Mario Vargas Llosa: el escribidor que no pidió permiso

Murió Mario. No el político, ni el candidato, ni el columnista feroz.

Murió el escribidor, como a él le gustaba llamarse, ese que escarbó en las entrañas del poder con la única arma que no miente: la palabra.

Nació en el Perú, pero también nació en todas las ciudades donde la injusticia se viste de uniforme.

Fue perro en un colegio militar donde se entrenaba la obediencia a golpes, fue periodista desilusionado en una Catedral que no tenía santos, fue testigo de un país que se jodía sin avisar. Y fue hablador en la selva, escuchando a los que el progreso quería borrar.

En su juventud creyó, como muchos, que la revolución tenía voz de pueblo.

Aplaudió la utopía hasta que vio sus dientes. Se desencantó de los ídolos que mandaban a callar. Cruzó entonces al otro lado del espejo, y desde allí gritó “libertad” como quien escapa de una jaula, aunque a veces no supo ver que había otras.

Fue liberal, sí. De esos que creen en la razón como si fuera brújula.

Criticó dictaduras de derecha y de izquierda, y por eso lo quisieron y lo odiaron con la misma fuerza. Lo llamaron traidor, converso, profeta del mercado.  Él escribió igual. Porque su patria más fiel no fue un partido ni una bandera: fue la literatura.

Sus libros no pedían permiso.

Eran espejos rotos donde uno se miraba y no siempre le gustaba lo que veía. Eran heridas abiertas, preguntas sin dueño, y personajes que sangraban lo que los noticieros callaban.

Ganó premios, todos.

Pero lo que de verdad ganó fue la eternidad de quien supo narrar lo innombrable sin pedir perdón.
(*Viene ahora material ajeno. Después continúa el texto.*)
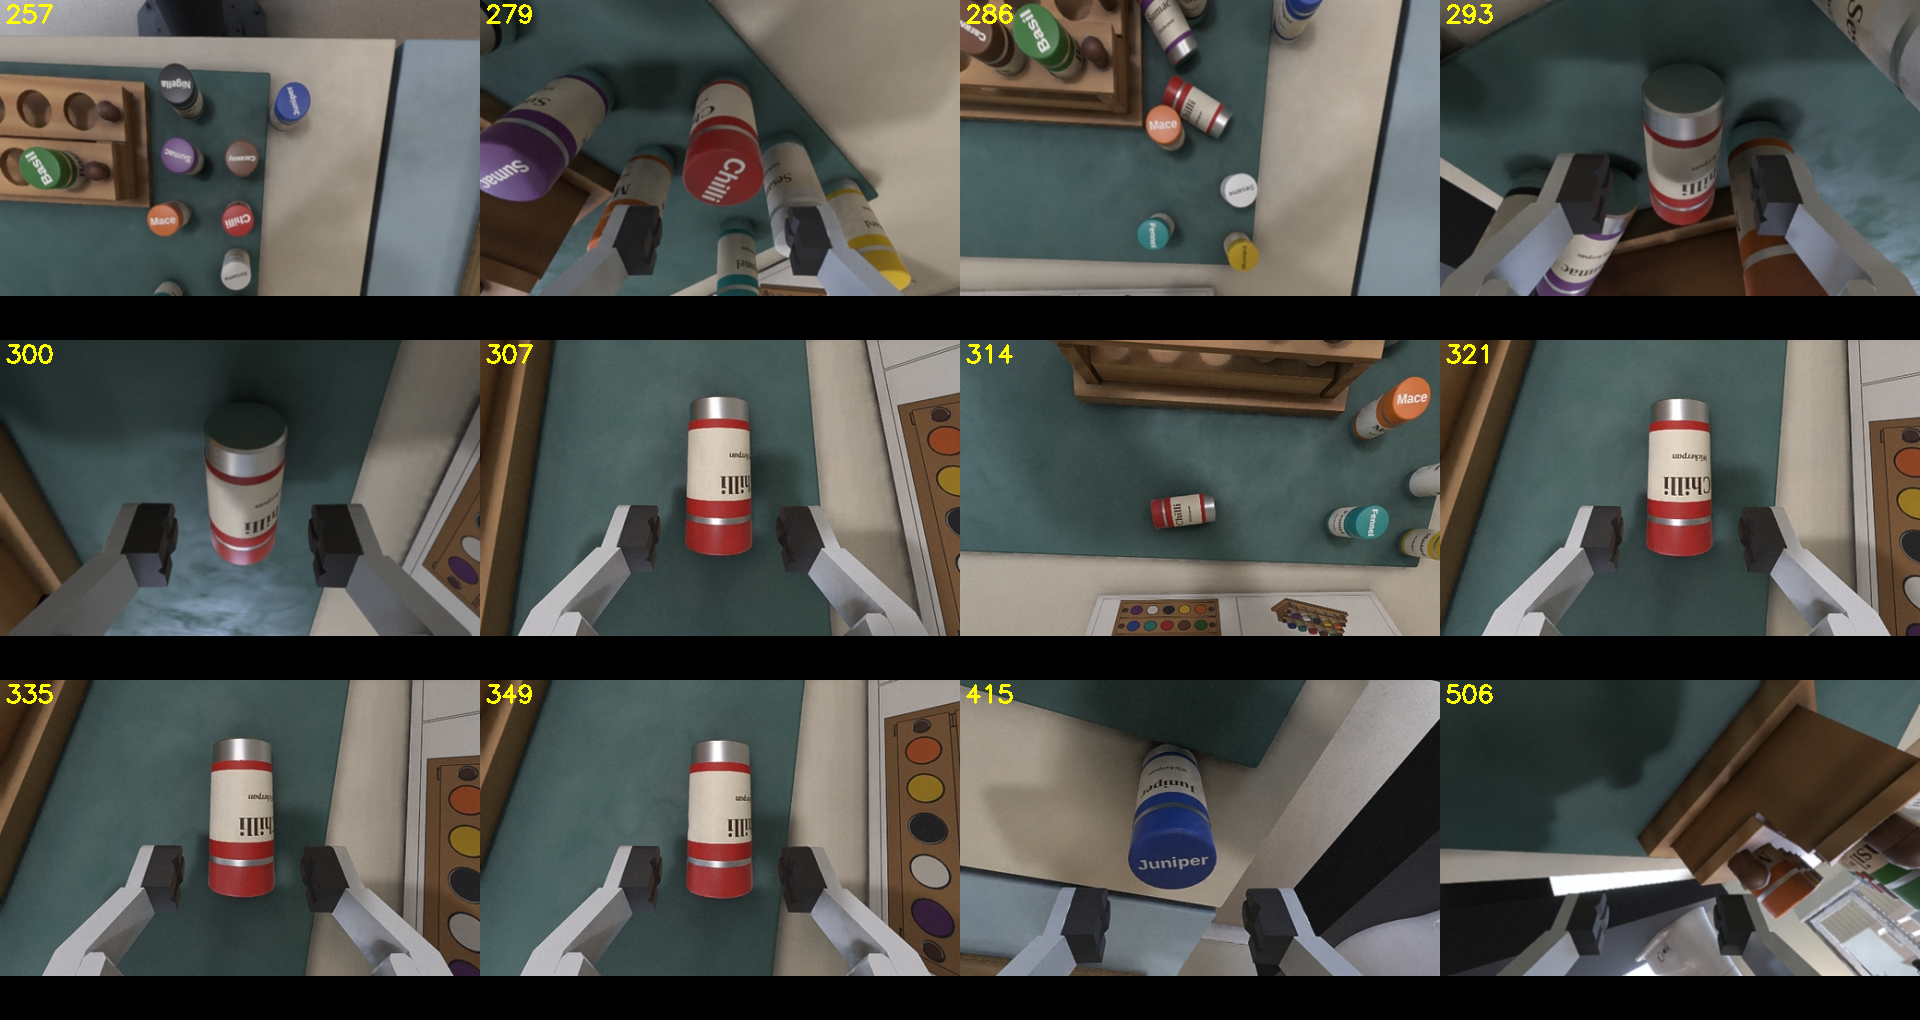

Hoy se fue Mario Vargas Llosa. Pero no del todo.

Se quedan sus perros, sus chivos, sus habladores. Se queda ese Perú roto que él escribió con rabia y amor. Se queda el escritor que no dejó de creer en la libertad, aunque a veces no supiera bien dónde vivía.

Murió Mario. Y nació una vez más en cada lector que aún se atreve a leer el mundo como él: sin miedo.